Comme son titre peut le laisser présager, la coproduction de l’abitibien Théâtre du Tandem et du montréalais Théâtre En Quec’Part démontre bien davantage une urgence de dénoncer qu’un souci de subtilité. Car tout s’avère plutôt caricatural dans ce plaidoyer anti-corporatiste. Du jeu des comédiens – notamment celui de l’auteur lui-même – au vocabulaire de l’employée torontoise qui quitte systématiquement la scène en lançant «Prends soin!» (traduction littérale de Take care!), sans oublier l’esprit d’entreprise inculqué aux travailleurs sous forme d’un lavage de cerveau conduisant à la névrose.

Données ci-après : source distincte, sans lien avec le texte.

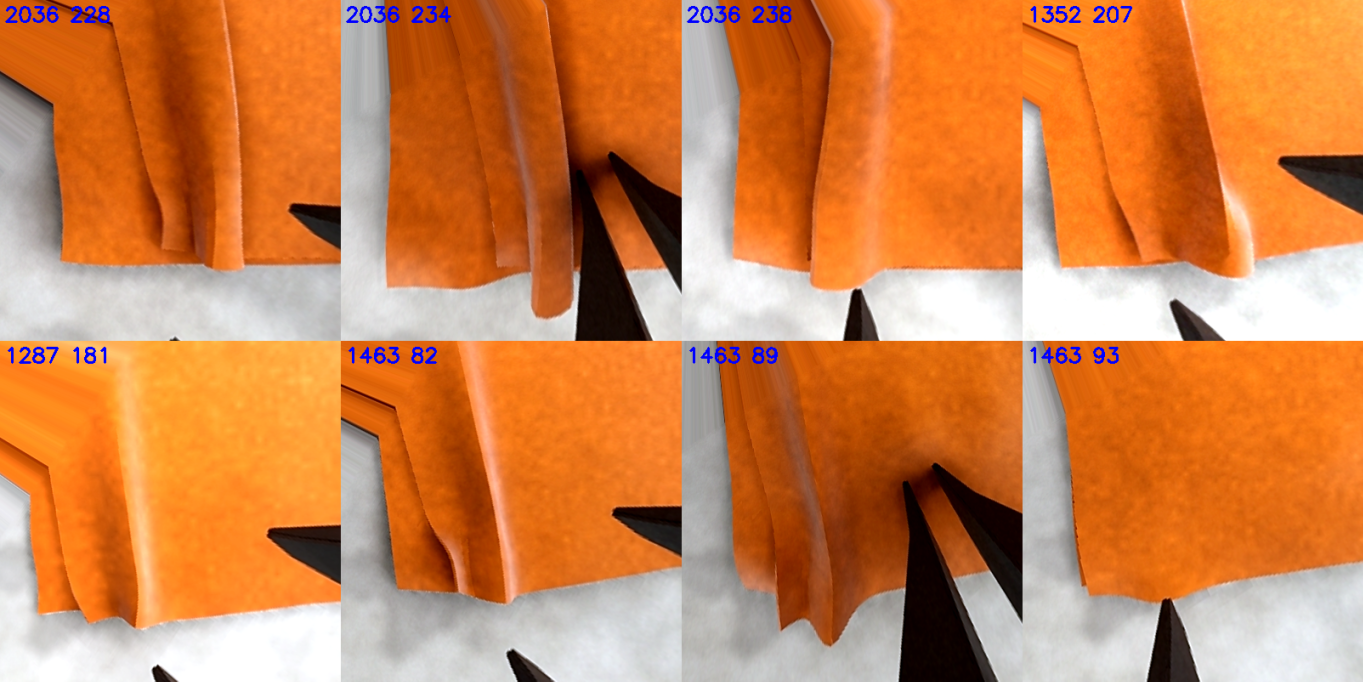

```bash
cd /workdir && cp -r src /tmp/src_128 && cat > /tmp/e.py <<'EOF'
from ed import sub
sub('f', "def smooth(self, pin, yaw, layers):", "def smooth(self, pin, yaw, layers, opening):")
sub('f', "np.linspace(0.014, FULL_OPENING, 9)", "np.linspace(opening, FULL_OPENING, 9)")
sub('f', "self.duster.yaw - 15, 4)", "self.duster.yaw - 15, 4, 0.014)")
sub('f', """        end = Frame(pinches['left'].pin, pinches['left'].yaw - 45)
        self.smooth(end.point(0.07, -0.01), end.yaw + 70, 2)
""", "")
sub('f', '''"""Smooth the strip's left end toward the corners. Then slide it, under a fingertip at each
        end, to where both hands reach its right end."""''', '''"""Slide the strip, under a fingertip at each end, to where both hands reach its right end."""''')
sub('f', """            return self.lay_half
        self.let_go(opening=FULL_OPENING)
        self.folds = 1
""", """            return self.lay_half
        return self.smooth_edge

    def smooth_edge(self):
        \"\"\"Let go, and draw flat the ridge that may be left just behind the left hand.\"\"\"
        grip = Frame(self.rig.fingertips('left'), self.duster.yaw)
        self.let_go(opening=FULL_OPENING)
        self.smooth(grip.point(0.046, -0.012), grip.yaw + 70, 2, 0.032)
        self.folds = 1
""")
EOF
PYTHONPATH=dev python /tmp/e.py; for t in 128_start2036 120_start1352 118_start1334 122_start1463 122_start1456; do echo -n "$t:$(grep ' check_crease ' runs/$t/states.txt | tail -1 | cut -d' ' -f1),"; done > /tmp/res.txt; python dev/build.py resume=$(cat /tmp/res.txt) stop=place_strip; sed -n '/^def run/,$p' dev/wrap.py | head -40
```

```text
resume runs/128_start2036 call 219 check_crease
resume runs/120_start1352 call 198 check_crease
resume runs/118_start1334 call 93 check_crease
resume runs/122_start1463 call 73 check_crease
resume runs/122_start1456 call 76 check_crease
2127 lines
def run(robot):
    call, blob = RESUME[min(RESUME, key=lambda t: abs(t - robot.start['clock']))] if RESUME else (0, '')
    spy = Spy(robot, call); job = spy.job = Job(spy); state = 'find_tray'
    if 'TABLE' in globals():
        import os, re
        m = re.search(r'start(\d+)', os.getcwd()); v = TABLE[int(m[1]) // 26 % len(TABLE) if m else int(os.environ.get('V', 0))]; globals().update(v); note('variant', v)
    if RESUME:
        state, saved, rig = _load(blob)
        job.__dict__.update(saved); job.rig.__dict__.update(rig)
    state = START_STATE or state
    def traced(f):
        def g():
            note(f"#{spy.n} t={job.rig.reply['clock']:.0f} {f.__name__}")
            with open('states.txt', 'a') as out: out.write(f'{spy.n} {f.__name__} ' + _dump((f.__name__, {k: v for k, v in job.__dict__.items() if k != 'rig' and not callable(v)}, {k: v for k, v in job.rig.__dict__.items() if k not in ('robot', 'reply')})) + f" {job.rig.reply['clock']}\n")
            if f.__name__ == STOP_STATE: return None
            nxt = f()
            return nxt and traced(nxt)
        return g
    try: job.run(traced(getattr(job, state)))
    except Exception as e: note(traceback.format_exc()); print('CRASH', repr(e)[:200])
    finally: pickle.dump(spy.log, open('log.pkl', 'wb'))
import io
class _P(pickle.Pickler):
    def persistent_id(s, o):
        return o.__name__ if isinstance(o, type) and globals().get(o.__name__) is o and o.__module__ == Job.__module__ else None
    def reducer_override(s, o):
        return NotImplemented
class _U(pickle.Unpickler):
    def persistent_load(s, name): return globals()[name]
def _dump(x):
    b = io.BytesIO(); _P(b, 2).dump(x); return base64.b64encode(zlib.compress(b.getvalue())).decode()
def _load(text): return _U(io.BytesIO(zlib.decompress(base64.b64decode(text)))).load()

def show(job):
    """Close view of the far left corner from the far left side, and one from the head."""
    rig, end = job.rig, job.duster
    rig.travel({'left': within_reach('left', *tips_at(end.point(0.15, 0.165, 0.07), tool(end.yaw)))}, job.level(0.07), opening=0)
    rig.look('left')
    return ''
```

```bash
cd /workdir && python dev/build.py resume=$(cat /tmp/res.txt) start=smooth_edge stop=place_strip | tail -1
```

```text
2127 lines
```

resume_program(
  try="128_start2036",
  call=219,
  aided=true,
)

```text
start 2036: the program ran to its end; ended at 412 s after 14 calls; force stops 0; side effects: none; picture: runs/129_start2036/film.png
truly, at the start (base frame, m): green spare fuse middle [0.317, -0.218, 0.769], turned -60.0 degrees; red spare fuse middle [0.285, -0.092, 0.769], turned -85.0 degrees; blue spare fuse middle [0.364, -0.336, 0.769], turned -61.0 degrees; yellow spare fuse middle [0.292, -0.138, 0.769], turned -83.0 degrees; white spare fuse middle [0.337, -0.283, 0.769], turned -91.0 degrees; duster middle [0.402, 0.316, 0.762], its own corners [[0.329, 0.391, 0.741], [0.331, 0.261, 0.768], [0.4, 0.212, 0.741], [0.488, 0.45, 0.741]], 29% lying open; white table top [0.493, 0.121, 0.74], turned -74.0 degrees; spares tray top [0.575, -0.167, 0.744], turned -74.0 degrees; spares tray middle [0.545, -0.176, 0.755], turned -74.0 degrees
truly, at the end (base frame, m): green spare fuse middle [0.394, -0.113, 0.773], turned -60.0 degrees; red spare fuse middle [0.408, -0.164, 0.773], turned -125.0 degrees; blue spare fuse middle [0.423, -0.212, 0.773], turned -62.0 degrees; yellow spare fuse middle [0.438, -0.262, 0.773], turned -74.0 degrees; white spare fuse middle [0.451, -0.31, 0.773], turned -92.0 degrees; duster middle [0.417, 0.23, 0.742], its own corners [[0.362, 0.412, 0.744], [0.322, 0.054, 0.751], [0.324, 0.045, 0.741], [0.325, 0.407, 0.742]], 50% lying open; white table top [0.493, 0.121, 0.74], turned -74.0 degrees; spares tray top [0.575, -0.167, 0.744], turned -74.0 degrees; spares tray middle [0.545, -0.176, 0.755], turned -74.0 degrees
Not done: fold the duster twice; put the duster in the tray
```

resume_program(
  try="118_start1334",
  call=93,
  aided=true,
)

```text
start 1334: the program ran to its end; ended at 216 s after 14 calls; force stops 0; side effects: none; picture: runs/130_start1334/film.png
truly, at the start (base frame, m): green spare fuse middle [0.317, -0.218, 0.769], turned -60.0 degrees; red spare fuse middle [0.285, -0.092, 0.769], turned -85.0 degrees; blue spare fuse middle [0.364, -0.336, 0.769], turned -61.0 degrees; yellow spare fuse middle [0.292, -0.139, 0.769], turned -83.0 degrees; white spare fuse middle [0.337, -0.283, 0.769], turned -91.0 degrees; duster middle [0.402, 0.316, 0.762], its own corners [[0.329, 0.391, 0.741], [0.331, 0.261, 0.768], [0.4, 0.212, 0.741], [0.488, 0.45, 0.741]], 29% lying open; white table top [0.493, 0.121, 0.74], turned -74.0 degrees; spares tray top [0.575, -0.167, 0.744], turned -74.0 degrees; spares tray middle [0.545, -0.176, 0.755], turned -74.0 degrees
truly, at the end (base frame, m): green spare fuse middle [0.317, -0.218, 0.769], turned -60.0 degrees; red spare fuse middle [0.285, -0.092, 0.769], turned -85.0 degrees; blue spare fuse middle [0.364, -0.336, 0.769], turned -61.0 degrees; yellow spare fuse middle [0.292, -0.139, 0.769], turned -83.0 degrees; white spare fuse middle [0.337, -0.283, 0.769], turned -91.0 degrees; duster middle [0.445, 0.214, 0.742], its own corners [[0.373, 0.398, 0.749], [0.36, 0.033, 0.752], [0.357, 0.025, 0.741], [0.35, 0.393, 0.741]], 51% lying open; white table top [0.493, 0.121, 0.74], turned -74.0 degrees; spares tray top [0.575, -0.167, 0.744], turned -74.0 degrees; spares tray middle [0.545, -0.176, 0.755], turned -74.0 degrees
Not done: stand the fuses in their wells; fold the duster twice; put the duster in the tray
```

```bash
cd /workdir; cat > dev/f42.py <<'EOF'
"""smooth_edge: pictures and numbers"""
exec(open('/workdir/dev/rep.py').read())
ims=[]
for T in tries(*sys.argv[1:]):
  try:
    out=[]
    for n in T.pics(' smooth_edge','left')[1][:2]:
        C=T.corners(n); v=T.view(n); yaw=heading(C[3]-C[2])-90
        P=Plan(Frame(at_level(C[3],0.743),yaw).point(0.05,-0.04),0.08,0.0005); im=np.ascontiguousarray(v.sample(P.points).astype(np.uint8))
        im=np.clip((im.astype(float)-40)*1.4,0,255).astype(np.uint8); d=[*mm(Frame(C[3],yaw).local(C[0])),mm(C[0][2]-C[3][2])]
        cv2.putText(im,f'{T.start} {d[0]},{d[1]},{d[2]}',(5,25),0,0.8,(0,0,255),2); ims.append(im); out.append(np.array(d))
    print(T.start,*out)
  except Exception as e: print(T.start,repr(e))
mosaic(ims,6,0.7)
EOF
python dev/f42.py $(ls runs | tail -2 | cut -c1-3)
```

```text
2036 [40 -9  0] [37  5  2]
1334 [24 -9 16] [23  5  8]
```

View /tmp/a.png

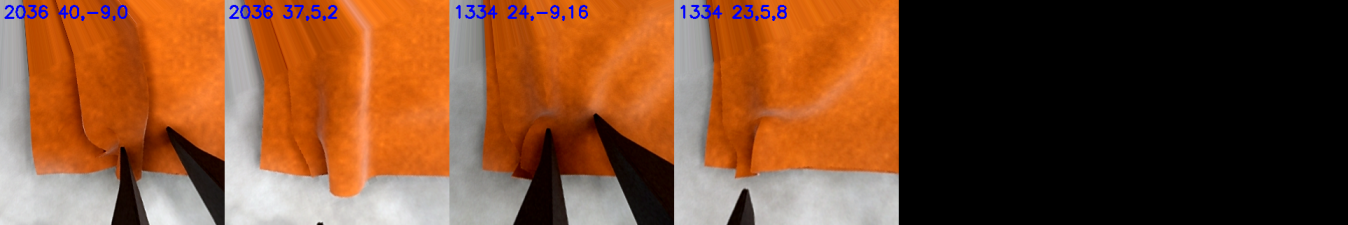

Or la caricature, lorsqu’elle est livrée adroitement, peut très bien faire mouche. Ici, les épisodes s’enchaînent à un rythme soutenu, le ton s’avère assez amusant et la folie collective emportant les personnages a l’heur de ne pas sombrer dans un maladroit chaos scénique. L’on sait gré à Luc Bourgeois, qui signe la mise en scène, d’avoir su éviter ce type d’écueils et d’avoir apporté de la mesure, en quelque sorte, à cette fresque burlesque.
Notons que les anxieux drilles imaginés par Renault et Caron évoluent dans un décor joliment dessiné (tables, chaises, comptoir avec ses viennoiseries, etc.) à la craie blanche sur fond noir. Quelques caissons de plastiques accessoirisent le tout, se prêtant à plusieurs usages en se transformant en casiers personnels pour les employés, en colonnes décoratives ou encore en boîtes de marchandise déplacées au gré des tâches de chacun.
Il convient aussi de souligner la créativité démontrée par la conceptrice d’éclairages Lyne Rioux. Que ce soit en produisant à quelques reprises un rectangle de lumière n’illuminant que le visage des quatre protagonistes alignés ou encore en donnant des allures tantôt démoniaques tantôt hollywoodiennes au mot Starshit trônant en grandes lettres blanches à la cime du décor, ses habiles jeux de lumières apportent beaucoup à cette production enthousiaste et, somme toute, enthousiasmante.
Starshit
Texte : Jonathan Caron et Julie Renault. Mise en scène : Luc Bourgeois. Avec Karine Berthelot, Jonathan Caron, Julie Renault et Martine Pype-Rondeau. Conseil dramaturgique : Simon Boudreault. Scénographie, costumes et accessoires : Noémi Paquette. Éclairages : Lyne Rioux. Musique et ambiance sonore : Habib Zekri. Une coproduction du Théâtre en Quec’Part et du Théâtre du Tandem (Rouyn-Noranda). À la salle Jean-Claude Germain du Centre du Théâtre d’Aujourd’hui jusqu’au 23 avril 2016. À la Cour des arts (Ottawa), à l’occasion des Zones Théâtrales, les 12 et 13 septembre 2017.